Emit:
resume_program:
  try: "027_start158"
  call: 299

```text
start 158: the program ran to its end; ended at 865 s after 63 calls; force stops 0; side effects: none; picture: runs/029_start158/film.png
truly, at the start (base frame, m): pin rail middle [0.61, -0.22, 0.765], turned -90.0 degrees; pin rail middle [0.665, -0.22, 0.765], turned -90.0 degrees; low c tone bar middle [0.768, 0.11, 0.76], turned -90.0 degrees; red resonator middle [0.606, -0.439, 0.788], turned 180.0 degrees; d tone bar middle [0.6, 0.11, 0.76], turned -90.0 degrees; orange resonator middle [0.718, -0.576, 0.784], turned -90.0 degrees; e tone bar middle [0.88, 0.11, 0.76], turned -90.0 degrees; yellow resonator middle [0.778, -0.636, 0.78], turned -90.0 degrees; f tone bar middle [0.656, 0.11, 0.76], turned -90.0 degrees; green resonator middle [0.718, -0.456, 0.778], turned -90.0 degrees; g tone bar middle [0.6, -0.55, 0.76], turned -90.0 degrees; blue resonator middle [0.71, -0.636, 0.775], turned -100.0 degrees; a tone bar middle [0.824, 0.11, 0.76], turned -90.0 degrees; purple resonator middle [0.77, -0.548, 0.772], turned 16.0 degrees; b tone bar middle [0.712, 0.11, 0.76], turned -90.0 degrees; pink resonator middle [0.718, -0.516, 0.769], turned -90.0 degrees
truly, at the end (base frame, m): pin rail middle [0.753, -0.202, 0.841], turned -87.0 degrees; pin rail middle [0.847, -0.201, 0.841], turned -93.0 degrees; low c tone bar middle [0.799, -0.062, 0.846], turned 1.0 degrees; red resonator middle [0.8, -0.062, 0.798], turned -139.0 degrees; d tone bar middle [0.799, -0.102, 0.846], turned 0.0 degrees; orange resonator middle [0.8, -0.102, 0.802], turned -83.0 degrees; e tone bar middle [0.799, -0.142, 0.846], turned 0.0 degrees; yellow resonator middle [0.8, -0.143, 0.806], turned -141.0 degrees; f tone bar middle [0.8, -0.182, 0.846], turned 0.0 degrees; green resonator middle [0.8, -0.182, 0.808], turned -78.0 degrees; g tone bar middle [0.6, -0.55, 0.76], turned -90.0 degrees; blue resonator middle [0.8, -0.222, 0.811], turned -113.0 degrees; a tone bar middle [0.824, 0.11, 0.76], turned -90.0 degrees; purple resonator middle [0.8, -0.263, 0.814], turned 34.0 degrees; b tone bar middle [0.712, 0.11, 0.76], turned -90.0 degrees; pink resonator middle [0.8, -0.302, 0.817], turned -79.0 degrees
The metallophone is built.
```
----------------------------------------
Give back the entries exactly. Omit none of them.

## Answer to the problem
Emit:
resume_program:
  try: "027_start158"
  call: 299

```text
start 158: the program ran to its end; ended at 865 s after 63 calls; force stops 0; side effects: none; picture: runs/029_start158/film.png
truly, at the start (base frame, m): pin rail middle [0.61, -0.22, 0.765], turned -90.0 degrees; pin rail middle [0.665, -0.22, 0.765], turned -90.0 degrees; low c tone bar middle [0.768, 0.11, 0.76], turned -90.0 degrees; red resonator middle [0.606, -0.439, 0.788], turned 180.0 degrees; d tone bar middle [0.6, 0.11, 0.76], turned -90.0 degrees; orange resonator middle [0.718, -0.576, 0.784], turned -90.0 degrees; e tone bar middle [0.88, 0.11, 0.76], turned -90.0 degrees; yellow resonator middle [0.778, -0.636, 0.78], turned -90.0 degrees; f tone bar middle [0.656, 0.11, 0.76], turned -90.0 degrees; green resonator middle [0.718, -0.456, 0.778], turned -90.0 degrees; g tone bar middle [0.6, -0.55, 0.76], turned -90.0 degrees; blue resonator middle [0.71, -0.636, 0.775], turned -100.0 degrees; a tone bar middle [0.824, 0.11, 0.76], turned -90.0 degrees; purple resonator middle [0.77, -0.548, 0.772], turned 16.0 degrees; b tone bar middle [0.712, 0.11, 0.76], turned -90.0 degrees; pink resonator middle [0.718, -0.516, 0.769], turned -90.0 degrees
truly, at the end (base frame, m): pin rail middle [0.753, -0.202, 0.841], turned -87.0 degrees; pin rail middle [0.847, -0.201, 0.841], turned -93.0 degrees; low c tone bar middle [0.799, -0.062, 0.846], turned 1.0 degrees; red resonator middle [0.8, -0.062, 0.798], turned -139.0 degrees; d tone bar middle [0.799, -0.102, 0.846], turned 0.0 degrees; orange resonator middle [0.8, -0.102, 0.802], turned -83.0 degrees; e tone bar middle [0.799, -0.142, 0.846], turned 0.0 degrees; yellow resonator middle [0.8, -0.143, 0.806], turned -141.0 degrees; f tone bar middle [0.8, -0.182, 0.846], turned 0.0 degrees; green resonator middle [0.8, -0.182, 0.808], turned -78.0 degrees; g tone bar middle [0.6, -0.55, 0.76], turned -90.0 degrees; blue resonator middle [0.8, -0.222, 0.811], turned -113.0 degrees; a tone bar middle [0.824, 0.11, 0.76], turned -90.0 degrees; purple resonator middle [0.8, -0.263, 0.814], turned 34.0 degrees; b tone bar middle [0.712, 0.11, 0.76], turned -90.0 degrees; pink resonator middle [0.8, -0.302, 0.817], turned -79.0 degrees
The metallophone is built.
```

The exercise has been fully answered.